La sperimentazione in corso ha evidenziato effetti concreti sul terreno. Per i cittadini più fragili le nuove regole rappresentano un ostacolo in più, perché la procedura richiede conoscenze specifiche e tempi dilatati. Molti pazienti e famiglie si trovano a dover affrontare un iter più complesso, nonché una maggiore incertezza sull’esito delle domande.

Per i medici coinvolti il carico di lavoro è aumentato in modo significativo. Oltre alle visite, devono gestire pratiche amministrative più articolate, spesso senza il supporto di personale adeguato. Le visite uniche richiedono conoscenze approfondite di diverse patologie e un tempo che non sempre è disponibile, aggravando la pressione sulle strutture sanitarie.

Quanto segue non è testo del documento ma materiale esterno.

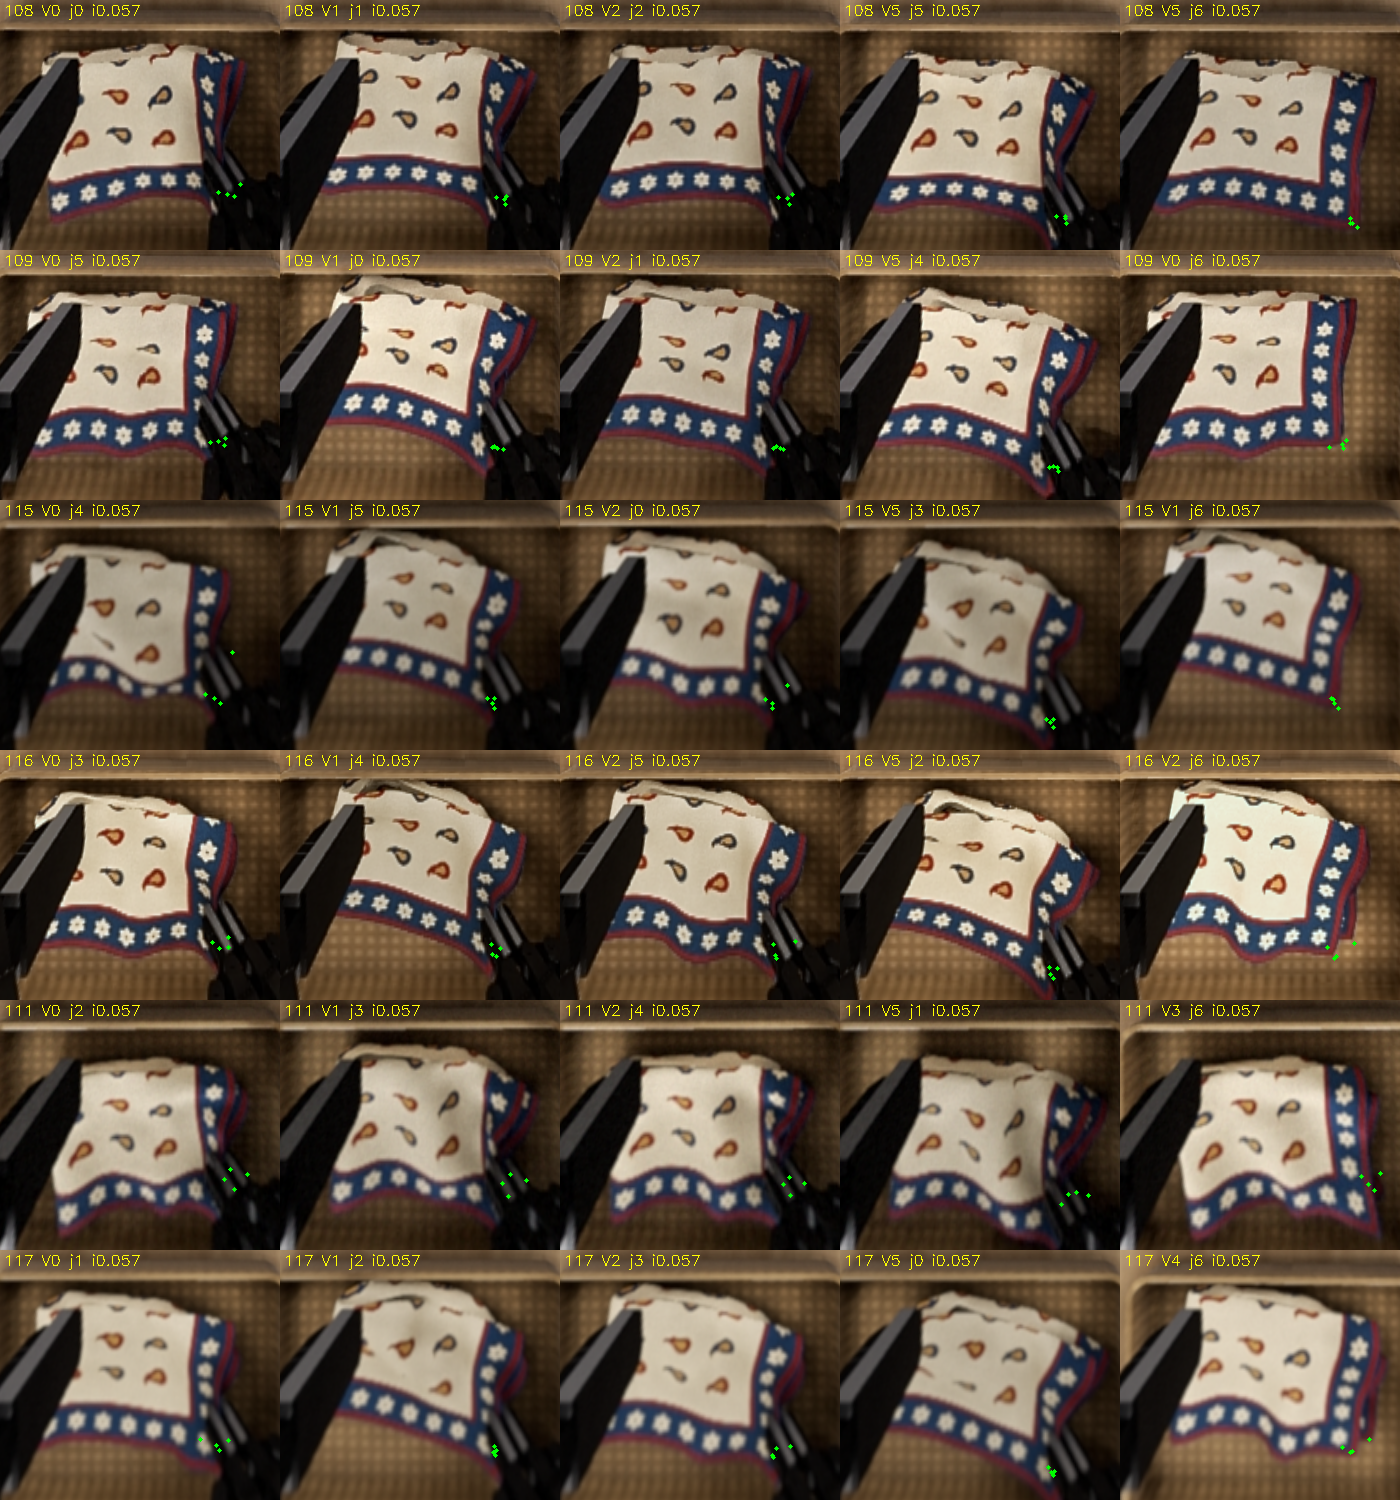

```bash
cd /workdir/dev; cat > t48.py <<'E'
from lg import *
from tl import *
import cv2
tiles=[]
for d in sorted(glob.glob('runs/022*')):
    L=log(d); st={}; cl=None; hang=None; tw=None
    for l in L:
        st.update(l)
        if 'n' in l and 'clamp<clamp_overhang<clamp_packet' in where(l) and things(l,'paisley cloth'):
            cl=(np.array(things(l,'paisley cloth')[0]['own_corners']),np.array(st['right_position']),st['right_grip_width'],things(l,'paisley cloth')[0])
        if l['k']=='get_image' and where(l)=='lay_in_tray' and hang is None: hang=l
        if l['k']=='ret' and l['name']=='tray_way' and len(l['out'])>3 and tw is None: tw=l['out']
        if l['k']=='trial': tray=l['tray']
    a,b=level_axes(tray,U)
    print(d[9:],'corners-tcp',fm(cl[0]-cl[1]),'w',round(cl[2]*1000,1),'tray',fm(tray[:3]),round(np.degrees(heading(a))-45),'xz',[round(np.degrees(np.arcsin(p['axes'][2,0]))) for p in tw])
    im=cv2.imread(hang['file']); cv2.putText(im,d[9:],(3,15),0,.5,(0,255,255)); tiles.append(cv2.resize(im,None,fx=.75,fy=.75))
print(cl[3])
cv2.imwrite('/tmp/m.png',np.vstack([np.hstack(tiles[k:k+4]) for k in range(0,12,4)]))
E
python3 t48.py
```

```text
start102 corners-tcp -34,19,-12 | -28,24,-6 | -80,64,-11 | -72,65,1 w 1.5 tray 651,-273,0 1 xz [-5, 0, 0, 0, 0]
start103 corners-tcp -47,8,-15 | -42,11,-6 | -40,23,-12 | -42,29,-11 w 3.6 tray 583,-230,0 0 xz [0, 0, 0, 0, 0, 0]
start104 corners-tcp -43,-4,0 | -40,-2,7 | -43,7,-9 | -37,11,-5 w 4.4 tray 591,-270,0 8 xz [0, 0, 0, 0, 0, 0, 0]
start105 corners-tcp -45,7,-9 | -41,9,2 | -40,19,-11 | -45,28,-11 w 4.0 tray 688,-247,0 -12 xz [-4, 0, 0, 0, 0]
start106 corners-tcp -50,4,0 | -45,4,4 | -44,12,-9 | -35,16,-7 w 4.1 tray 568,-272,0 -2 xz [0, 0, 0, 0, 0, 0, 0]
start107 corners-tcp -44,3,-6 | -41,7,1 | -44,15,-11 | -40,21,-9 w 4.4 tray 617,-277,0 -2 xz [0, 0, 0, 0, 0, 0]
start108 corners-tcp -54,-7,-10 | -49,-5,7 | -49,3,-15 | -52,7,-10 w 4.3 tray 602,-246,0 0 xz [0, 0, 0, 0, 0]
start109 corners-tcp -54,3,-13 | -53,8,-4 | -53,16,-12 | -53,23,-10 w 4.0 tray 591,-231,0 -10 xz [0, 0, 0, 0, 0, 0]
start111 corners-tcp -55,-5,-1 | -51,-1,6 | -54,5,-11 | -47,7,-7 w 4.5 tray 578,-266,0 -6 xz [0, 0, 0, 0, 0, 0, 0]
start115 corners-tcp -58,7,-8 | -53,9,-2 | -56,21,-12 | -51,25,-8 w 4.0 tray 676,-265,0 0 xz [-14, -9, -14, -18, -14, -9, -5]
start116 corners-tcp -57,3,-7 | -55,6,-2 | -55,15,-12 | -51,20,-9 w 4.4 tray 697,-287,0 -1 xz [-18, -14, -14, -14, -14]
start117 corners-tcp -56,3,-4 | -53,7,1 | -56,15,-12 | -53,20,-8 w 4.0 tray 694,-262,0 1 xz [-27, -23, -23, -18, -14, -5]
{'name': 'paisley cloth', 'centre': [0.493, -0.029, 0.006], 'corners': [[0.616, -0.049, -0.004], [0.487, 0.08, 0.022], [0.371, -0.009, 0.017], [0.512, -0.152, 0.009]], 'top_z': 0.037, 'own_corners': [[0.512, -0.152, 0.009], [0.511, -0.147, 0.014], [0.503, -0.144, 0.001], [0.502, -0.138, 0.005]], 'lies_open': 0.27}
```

Il rischio concreto è quindi che il sistema, nato per facilitare il riconoscimento della disabilità, finisca per creare nuove barriere. Inoltre, la mancanza di un coordinamento efficace tra enti e istituzioni contribuisce alla dilatazione dei tempi e all’aumento dei costi, con ricadute negative sul diritto degli assistiti ad ottenere prestazioni e tutele in tempi ragionevoli.

Qualunque intervento o corretto deve tenere conto di queste difficoltà emerse durante la sperimentazione, che mette alla prova la sostenibilità di una riforma che ancora non riesce a tradursi in un vantaggio pratico per chi ne avrebbe bisogno.